Speak of onions, I might recommend adding some freshly diced, red onion to your bowl of chili. It’s not for everyone, but it’s something i tried a couple of years back and I loved it.
https://www.casichili.net/guide-1st-time-cook.html
Rules are rules.
What they really accomplish is something closer to mole. Not chili
Precisely
Beans are okay, but.....................
My signature chili is with smoked Brisket, slow and low.
This deserves a retelling.
“Recently, I was honored to be selected as a judge at a chili cook-off. The original person called in sick at the last moment and I happened to be standing there at the judge’s table, asking for directions to the Coors Light truck, when the call came in… I was assured by the other two judges (Native New Mexicans) that the chili wouldn’t be all that spicy; and, besides, they told me I could have free beer during the tasting, so I accepted and became Judge 3.”

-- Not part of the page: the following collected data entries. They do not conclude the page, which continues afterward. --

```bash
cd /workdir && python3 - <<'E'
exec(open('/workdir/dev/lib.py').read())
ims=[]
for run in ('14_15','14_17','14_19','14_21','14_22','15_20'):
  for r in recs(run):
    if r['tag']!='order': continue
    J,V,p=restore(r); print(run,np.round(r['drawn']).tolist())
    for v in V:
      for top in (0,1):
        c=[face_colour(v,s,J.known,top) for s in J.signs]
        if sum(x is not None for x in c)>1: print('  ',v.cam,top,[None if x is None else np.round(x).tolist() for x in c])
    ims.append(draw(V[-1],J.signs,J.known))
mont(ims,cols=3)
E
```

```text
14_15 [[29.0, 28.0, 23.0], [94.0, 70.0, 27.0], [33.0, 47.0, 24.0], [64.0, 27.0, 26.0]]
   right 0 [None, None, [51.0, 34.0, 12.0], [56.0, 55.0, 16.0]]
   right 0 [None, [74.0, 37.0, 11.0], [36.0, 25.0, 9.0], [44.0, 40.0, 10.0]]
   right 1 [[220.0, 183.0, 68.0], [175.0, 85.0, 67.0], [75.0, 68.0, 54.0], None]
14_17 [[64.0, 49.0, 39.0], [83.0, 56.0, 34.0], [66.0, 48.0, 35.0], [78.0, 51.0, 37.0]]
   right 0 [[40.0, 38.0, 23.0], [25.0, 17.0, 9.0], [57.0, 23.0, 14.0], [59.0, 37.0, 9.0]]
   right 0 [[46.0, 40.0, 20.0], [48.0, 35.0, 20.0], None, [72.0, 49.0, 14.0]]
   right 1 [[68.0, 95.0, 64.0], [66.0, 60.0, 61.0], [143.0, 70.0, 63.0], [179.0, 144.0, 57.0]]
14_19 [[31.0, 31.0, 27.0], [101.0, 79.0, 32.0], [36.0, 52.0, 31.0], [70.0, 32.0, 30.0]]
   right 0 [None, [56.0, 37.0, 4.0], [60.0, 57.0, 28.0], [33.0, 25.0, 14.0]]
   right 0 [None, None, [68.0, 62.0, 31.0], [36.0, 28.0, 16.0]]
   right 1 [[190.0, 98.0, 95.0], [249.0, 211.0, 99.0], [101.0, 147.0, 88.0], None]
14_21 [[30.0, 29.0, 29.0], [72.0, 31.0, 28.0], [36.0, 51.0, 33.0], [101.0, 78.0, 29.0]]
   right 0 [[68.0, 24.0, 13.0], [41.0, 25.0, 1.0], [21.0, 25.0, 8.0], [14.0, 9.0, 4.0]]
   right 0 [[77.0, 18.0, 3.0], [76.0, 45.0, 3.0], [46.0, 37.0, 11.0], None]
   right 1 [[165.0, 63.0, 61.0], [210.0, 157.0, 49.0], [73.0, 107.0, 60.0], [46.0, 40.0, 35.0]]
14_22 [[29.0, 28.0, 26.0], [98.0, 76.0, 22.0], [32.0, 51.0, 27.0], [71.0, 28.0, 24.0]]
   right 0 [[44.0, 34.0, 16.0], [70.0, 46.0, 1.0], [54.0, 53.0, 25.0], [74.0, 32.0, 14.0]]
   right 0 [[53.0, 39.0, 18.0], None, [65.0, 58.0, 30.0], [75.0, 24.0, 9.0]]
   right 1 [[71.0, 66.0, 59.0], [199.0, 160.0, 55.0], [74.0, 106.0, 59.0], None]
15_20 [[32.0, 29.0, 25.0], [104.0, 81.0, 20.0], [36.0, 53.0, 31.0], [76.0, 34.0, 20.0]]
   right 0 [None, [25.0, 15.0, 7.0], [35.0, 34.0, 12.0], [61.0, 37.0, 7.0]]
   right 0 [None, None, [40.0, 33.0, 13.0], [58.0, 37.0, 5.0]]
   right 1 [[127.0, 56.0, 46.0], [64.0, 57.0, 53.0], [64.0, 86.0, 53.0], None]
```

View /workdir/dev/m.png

Here are the scorecard notes from the event:
CHILI # 1 – MIKE’S MANIAC MONSTER CHILI
Judge # 1 — A little too heavy on the tomato. Amusing kick.
Judge # 2 — Nice, smooth tomato flavor. Very mild.
Judge # 3 (Frank) — Holy crap, what the hell is this stuff? You could remove dried paint from your driveway. Took me two beers to put the flames out. I hope that’s the worst one. These New Mexicans are crazy.
CHILI # 2 – EL RANCHO’S AFTERBURNER CHILI
Judge # 1 — Smoky, with a hint of pork. Slight jalapeno tang.
Judge # 2 — Exciting BBQflavor, needs more peppers to be taken seriously.
Judge # 3 — Keep this out of the reach of children. I’m not sure what I’m supposed to taste besides pain. I had to wave off two people who wanted to give me the Heimlich maneuver. They had to rush in more beer when they saw the look on my face.
CHILI # 3 – ALFREDO’S FAMOUS BURN DOWN THE BARN CHILI
Judge # 1 — Excellent firehouse chili. Great kick.
Judge # 2 — A bit salty, good use of peppers.
Judge # 3 — Call the EPA. I’ve located a uranium spill. My nose feels like I have been snorting Drano. Everyone knows the routine by now. Get me more beer before I ignite. Barmaid pounded me on the back, now my backbone is in the front part of my chest. I’m getting red-faced from all of the beer.
CHILI # 4=2 0- BUBBA’S BLACK MAGIC
Judge # 1 — Black bean chili with almost no spice. Disappointing.
Judge # 2 — Hint of lime in the black beans. Good side dish for fish or other mild foods, not much of a chili.
Judge # 3 — I felt something scraping across my tongue, but was unable to taste it. Is it possible to burn out taste buds? Sally, the beer maid, was standing behind me with fresh refills. This 300 lb. Woman is starting to look HOT … Just like this nuclear waste I’m eating! Is chili an aphrodisiac?
CHILI # 5 – LISA’S LEGAL LIP REMOVER
Judge # 1 — Meaty, strong chili. Jalapeno peppers freshly ground, adding considerable kick. Very impressive.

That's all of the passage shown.